Shertok, Heidi. Unorthodox Love. Alcove Press, 2023. ISBN 9781639103768. $17.99

****

Our heroine Penina comes from a community of modern Orthodox Jews, where marriage at a young age and having lots of children is highly prized. As an infertile woman, finding a marriage match has not come easily to her, and a traditional shadchan is heroically making a last ditch effort into finding a mate for Penina. Meanwhile, she spends her days volunteering in a local hospital’s NICU, working her jewelry shop job, maintaining her social media presence as a frum fashionista, and going on hotel lobby dates with unsuitable men. When her boss goes out on medical leave and his attractive (secular) son takes over the jewelry store, sparks fly, but handsome Sam annoys the heck out of her,and somehow, their bodies keep colliding in ways that are against the strict rules around unmarried, unrelated male and female proximity. Penina’s sister is in danger of losing her home due to her husband;s failed businesses, and Penina becomes determined not just to marry, but to marry wealthy; when Sam learns she’s become engaged and will settle for a marriage in name only, he has some opinions.

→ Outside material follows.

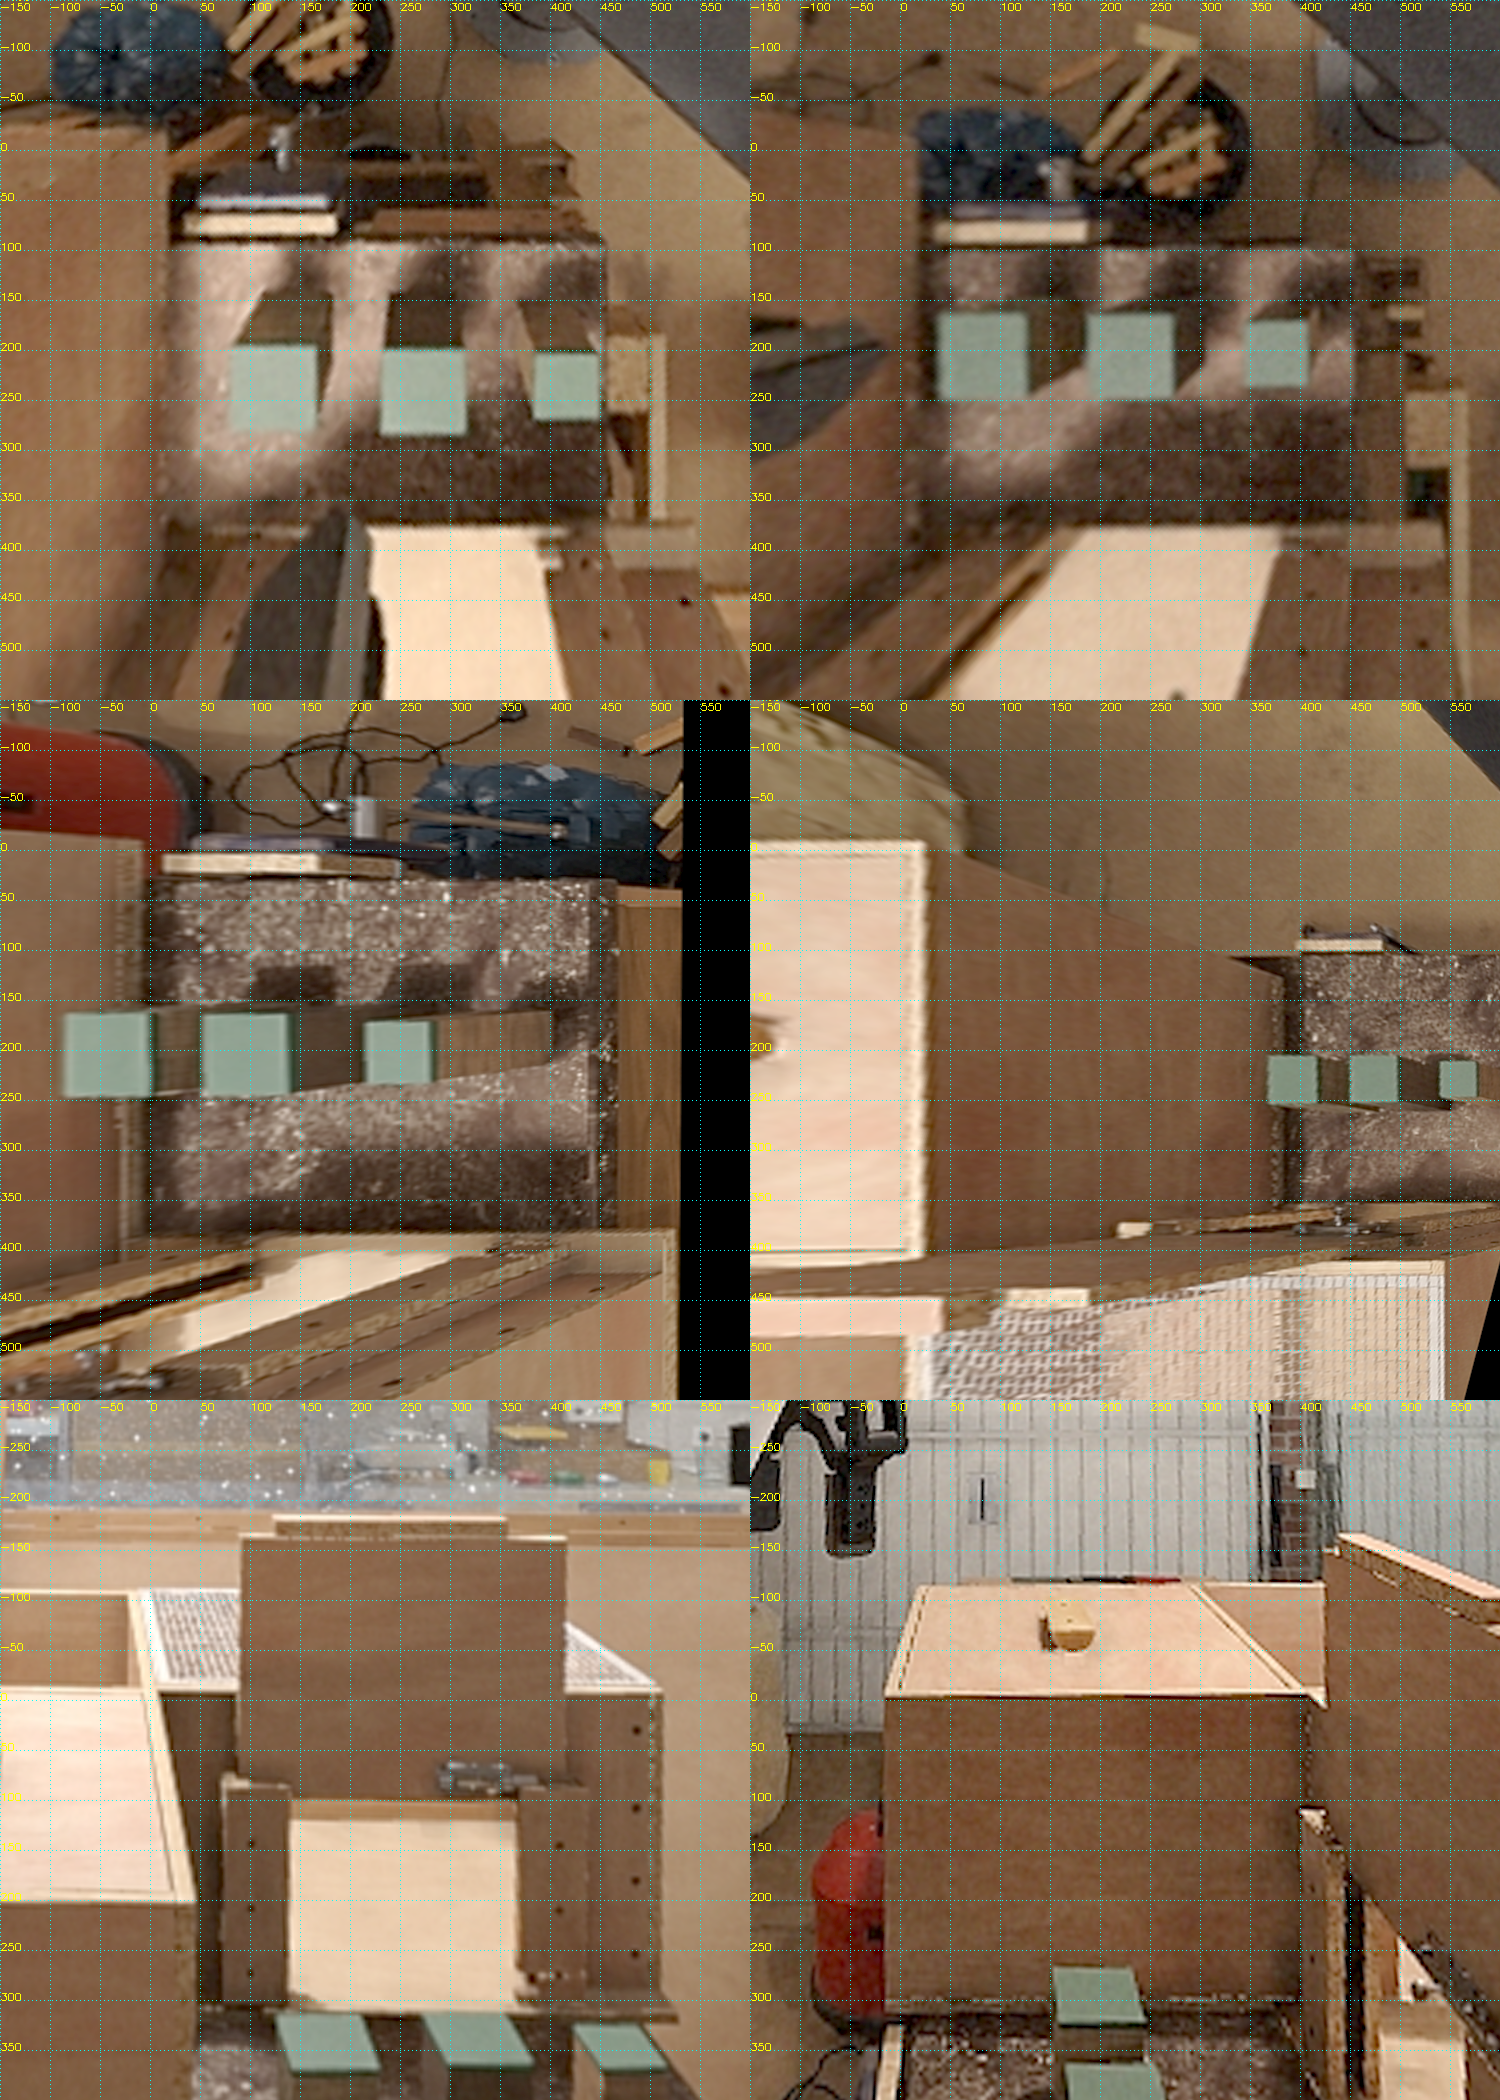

This is a wonderfully authentic portrayal of navigating a complex culture. So many details ring true, from festival observances to the love and obligations of family politics to the Israeli-accented English of Penina’s sister. Shertok tells Penina’s story with a lot of humor and honesty and never devolves to deprecation. The writing is descriptive (the clothing descriptions are amazing!) and evocative, and characters and situations relatable whatever your religious or cultural affiliations.

I received an advance reader’s copy of #UnorthodoxLove from #NetGalley.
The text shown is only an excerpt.